First of all, BB!'s way of thinking about the nature of the problem is correct. I referred to weight percentages but after recalculation to molar percentages my result improve only by 1 % giving 92 % of mass recovery (should be >98 %).

Second, I do not have samples stored in deep freeze.Thus to check system and standards I just use freshly made samples. My time 0 values are these obtained at the beginning of stability studies.

I tried to make it a bit more clear, hope it helps.
I have been investigating your problem but it is not easy to say what is going on with your samples. Maybe try to tell us more about composition of the sample.

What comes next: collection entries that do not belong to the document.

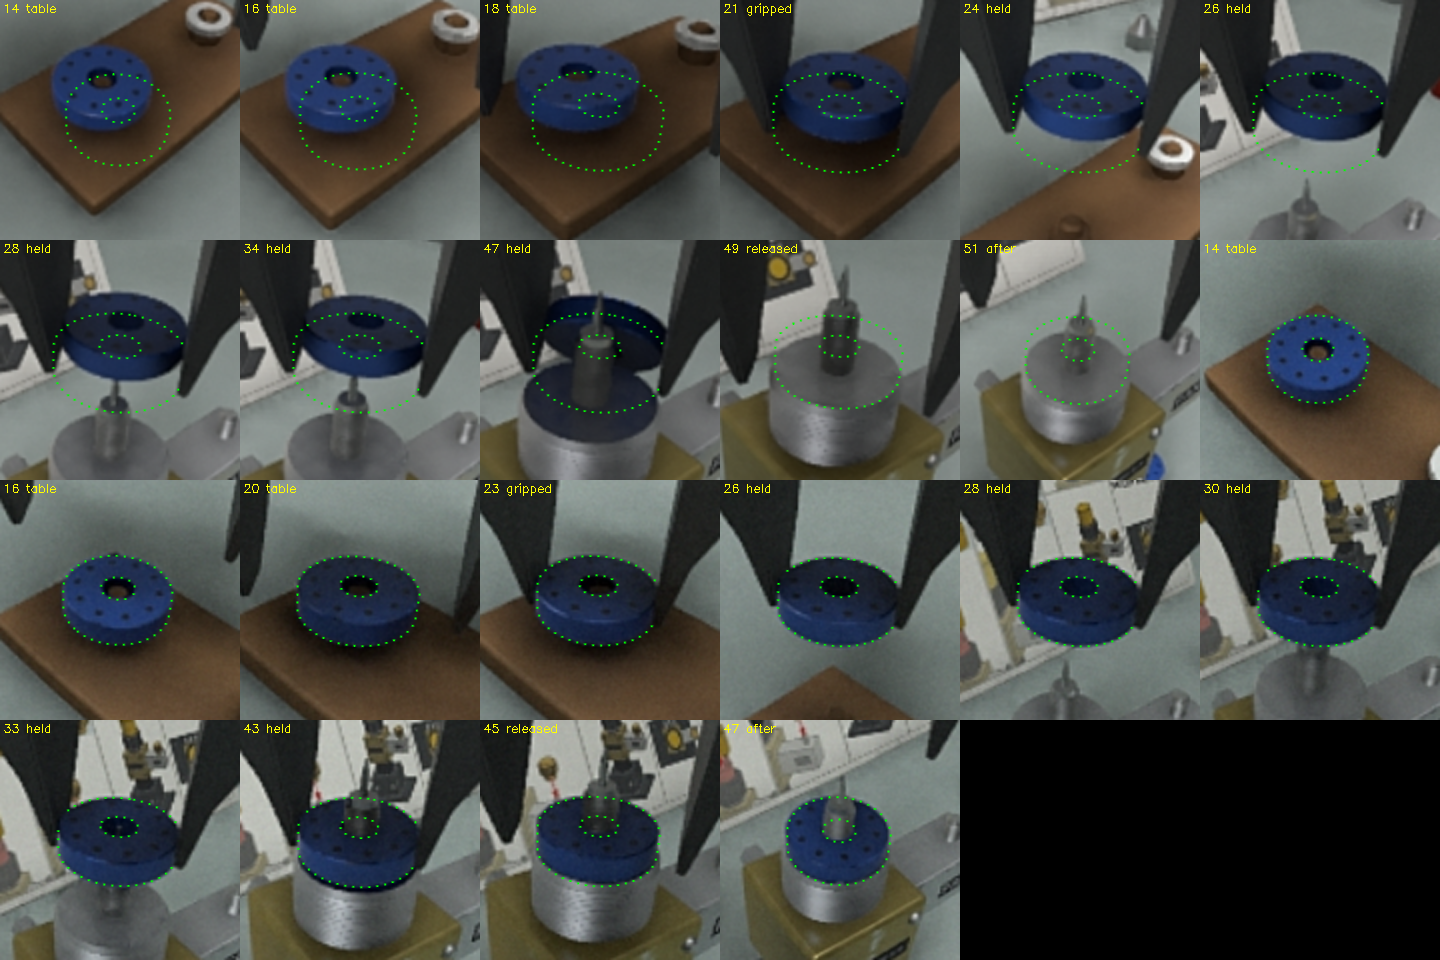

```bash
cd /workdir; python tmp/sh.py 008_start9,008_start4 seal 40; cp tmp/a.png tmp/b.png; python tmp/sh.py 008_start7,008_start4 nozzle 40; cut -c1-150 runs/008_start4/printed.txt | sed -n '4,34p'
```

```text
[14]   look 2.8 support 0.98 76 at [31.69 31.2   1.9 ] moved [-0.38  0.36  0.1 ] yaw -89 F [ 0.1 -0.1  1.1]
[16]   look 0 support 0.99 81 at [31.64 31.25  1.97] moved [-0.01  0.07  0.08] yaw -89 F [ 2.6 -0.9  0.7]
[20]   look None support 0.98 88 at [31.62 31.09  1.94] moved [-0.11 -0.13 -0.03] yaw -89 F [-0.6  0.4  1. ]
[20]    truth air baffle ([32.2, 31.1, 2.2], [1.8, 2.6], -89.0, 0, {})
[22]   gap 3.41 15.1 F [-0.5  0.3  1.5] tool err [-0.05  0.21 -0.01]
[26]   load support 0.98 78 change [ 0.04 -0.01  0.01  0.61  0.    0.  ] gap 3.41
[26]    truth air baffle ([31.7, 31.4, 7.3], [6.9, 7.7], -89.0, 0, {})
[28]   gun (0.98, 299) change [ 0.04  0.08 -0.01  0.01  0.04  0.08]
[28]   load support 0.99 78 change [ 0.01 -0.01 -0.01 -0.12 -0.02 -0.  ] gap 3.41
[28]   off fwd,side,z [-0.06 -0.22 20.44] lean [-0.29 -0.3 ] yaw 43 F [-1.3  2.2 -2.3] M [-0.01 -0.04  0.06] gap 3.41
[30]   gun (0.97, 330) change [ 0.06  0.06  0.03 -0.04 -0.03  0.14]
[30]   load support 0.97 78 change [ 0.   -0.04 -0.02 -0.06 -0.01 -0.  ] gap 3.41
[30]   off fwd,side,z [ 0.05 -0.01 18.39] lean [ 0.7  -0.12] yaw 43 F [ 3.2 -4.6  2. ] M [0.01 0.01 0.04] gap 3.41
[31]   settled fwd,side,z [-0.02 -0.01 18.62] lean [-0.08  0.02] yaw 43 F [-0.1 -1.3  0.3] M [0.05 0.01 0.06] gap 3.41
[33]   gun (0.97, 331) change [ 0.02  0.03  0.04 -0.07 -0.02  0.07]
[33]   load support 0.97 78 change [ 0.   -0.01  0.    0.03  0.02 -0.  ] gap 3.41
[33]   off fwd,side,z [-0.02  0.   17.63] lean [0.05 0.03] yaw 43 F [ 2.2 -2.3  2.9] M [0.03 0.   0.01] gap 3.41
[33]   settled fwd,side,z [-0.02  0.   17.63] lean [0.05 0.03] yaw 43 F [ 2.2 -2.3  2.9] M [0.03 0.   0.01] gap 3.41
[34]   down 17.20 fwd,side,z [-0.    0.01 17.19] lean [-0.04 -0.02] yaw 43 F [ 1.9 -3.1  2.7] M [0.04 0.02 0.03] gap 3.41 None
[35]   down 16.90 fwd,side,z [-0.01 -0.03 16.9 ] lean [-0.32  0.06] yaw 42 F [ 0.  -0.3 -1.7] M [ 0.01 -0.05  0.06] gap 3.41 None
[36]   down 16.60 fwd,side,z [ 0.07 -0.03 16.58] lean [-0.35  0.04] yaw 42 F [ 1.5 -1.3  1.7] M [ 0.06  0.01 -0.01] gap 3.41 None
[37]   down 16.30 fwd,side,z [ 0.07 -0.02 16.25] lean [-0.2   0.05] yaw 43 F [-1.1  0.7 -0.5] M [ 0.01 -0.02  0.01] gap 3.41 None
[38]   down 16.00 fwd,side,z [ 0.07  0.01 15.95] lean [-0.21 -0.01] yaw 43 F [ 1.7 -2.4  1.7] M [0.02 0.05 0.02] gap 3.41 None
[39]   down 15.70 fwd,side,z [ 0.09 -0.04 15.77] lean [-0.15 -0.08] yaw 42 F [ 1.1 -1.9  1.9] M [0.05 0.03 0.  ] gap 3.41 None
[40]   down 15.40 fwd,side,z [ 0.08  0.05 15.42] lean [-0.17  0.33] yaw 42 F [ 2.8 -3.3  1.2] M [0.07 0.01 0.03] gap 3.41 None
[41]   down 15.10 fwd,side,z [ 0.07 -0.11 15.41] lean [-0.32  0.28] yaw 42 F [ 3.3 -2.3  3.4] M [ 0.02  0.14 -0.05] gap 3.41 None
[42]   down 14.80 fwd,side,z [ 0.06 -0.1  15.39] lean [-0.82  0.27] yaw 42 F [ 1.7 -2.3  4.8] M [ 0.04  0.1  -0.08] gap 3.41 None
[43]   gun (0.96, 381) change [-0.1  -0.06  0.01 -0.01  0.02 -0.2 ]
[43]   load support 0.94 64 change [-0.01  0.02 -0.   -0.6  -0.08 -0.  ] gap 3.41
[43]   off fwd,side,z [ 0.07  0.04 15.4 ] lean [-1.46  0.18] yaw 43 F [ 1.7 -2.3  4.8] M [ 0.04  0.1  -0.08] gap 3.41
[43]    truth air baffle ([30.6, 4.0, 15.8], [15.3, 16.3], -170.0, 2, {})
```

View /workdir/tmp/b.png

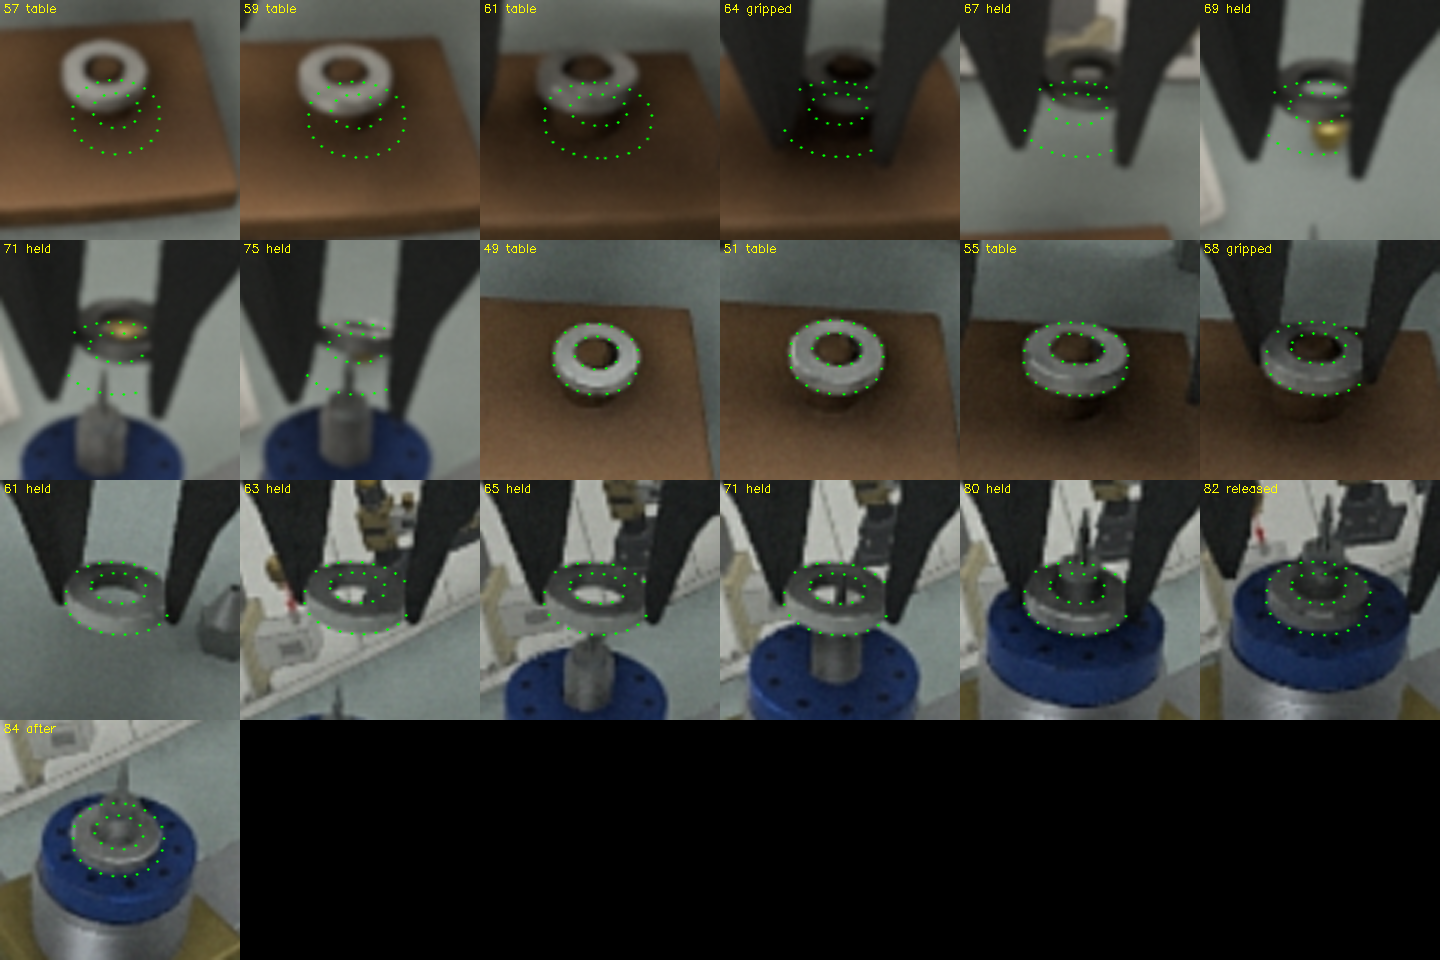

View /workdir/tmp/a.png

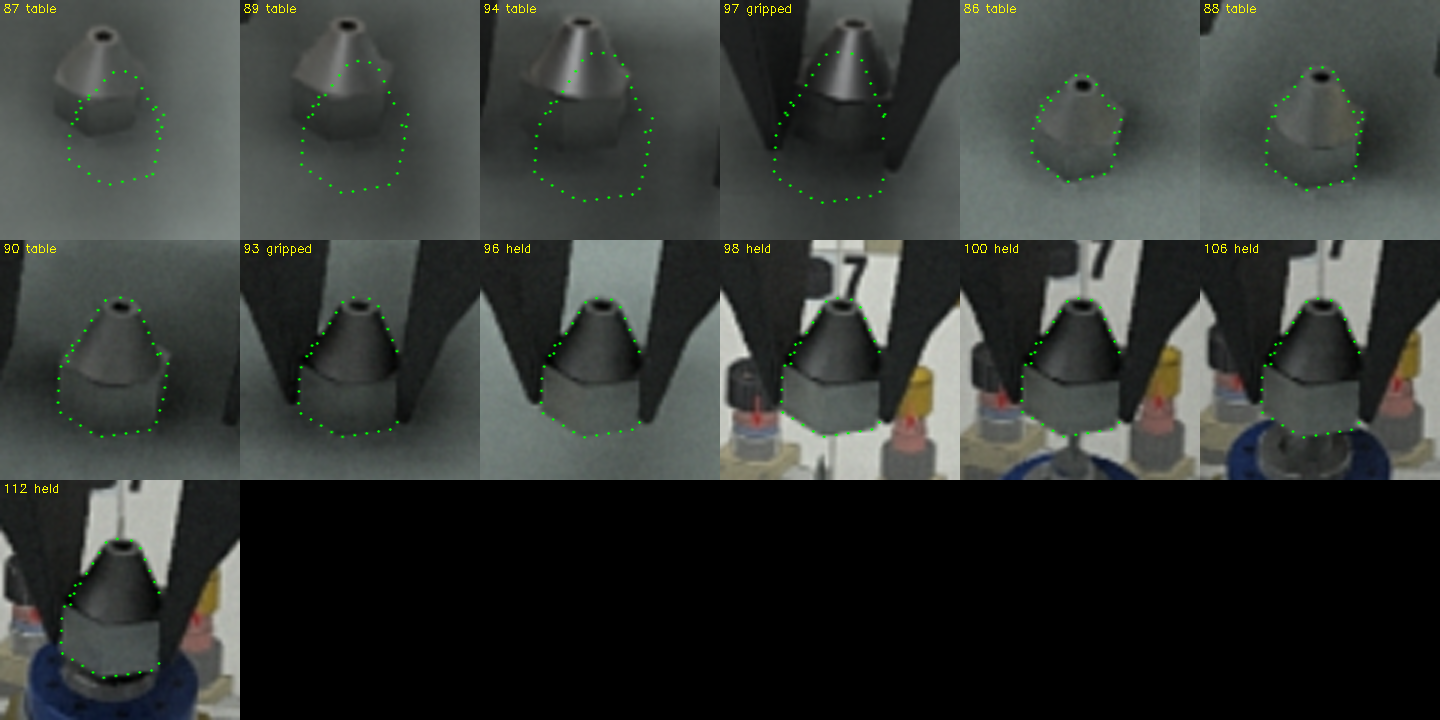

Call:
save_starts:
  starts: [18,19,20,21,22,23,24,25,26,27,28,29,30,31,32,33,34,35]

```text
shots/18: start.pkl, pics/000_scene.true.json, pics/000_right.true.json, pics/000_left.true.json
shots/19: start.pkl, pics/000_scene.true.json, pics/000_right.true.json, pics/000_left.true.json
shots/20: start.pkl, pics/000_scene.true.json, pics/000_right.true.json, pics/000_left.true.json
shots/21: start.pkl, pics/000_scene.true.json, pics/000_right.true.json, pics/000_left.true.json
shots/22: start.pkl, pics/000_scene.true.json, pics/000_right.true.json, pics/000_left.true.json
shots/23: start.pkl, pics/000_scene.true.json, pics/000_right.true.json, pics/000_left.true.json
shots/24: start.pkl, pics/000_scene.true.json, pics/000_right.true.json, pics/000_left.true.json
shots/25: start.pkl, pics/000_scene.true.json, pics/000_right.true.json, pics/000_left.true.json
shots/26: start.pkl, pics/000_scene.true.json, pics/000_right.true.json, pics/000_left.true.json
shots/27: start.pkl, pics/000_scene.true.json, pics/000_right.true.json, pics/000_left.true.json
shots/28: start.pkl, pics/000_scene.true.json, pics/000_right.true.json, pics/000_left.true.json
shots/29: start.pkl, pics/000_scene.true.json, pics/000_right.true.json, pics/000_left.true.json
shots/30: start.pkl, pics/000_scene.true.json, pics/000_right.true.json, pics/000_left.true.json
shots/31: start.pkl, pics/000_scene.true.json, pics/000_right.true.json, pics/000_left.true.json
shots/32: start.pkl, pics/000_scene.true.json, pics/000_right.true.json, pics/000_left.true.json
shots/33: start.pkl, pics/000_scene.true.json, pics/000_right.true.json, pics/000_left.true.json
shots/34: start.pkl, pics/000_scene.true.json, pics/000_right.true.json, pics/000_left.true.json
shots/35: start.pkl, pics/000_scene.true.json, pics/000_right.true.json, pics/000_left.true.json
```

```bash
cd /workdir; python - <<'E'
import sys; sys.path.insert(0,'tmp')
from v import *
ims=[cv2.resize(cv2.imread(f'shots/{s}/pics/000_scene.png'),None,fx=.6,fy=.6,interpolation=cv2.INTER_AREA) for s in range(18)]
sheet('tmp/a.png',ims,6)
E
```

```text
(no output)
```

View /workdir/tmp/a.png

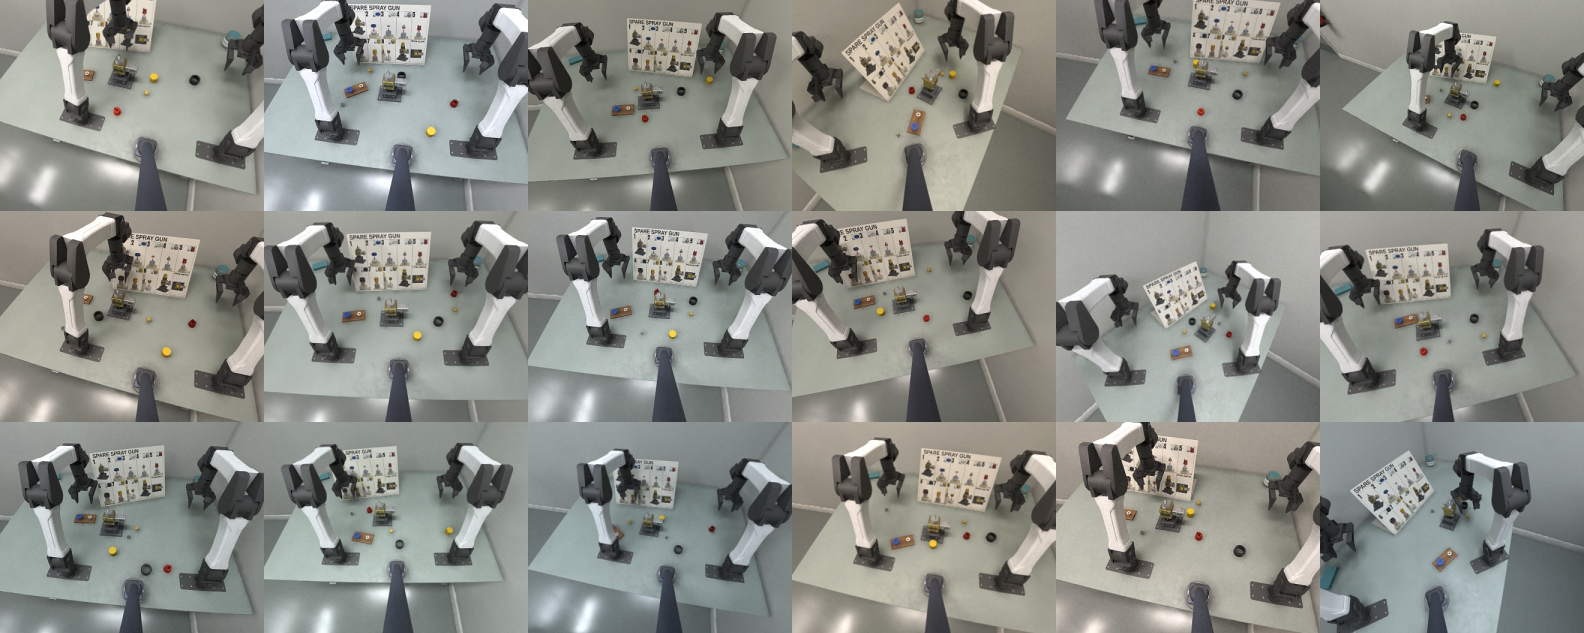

Package, any other substances presence, conditions and time of samples storage etc.
The reason I was hoping that you had preserved frozen T=0 samples is to allow a re-check in case there was an error in the original analysis.
-- Tom Jupille
LC Resources / Separation Science Associates
tjupille@lcresources.com
+ 1 (925) 297-5374
First:the method i used was previously validated. second:I obtained good results for all test until 18th month of stability studies. Unfortunately don't store time 0 sample frozen.
First:the method i used was previously validated. second:I obtained good results for all test until 18th month of stability studies. Unfortunately don't store time 0 sample frozen.


The water wears away the stone.
Hydrolisis and reeterification wich etanole. End oxidation oxybezoic acid wich air oxigen/ Experience to get dirty. But you can calculate the reaction rate constants for unknown conditions :D
PS
Judging by the name - Slavjan lady ( russian or ucraine,or belarus or bulgar).
Dobro pojalovat na anchem.ru :D
Sample was kept in tubes not permeable for air oxygen, so there should be no oxygene inluence.

Sorry don't understand russian:(
Aluminium tube or polymer tube? Or in sealed (in argone) glass ampules ? 8)
Oxygen diffuses through the polymer is very good.



Also unclear recipe mixes recipe- only ethanol, water, and parabens, or something else?
It was polymer with EVOH membrane. It was gel sample, consist of Carbomer, NaOH solution, Menthol, Aseptin M, EtOH and Aluminium Acetotartrate as drug substance :)
:roll:
May be many variants of problems!
1) Unsoluble aluminium salt
2) Sorbtion on plastics
3) Oxidaton
4)Other
Aseptin is metilparabene TM &?
Oxigen diffusion throght polimers
http://www.sciencedirect.com/science?_o ... archtype=a

Oxbenzoic acid oxidaton throht quinone acid.
Should be unidentifiable peaks in early chromatogram.

Sorbtion on tube - Rinse with water pipe, cut to pieces and extracted in a Soxhlet
Hi Aleksandra

How did you calibrate the detector response to analyte quantity for the hydroxybenzoic acid and the ethyl paraben ?

Peter
Peter Apps
Calibration curves for each: hydroxybenzoic acid, methyl paraben, ethyl paraben standards were prepered and were analyzed in the same sequence as samples.

Will try to extract parabens from the tubes tomorrow and will let you know how it goes. Thank you for ideas :) btw by Aseptin I meant methyl paraben.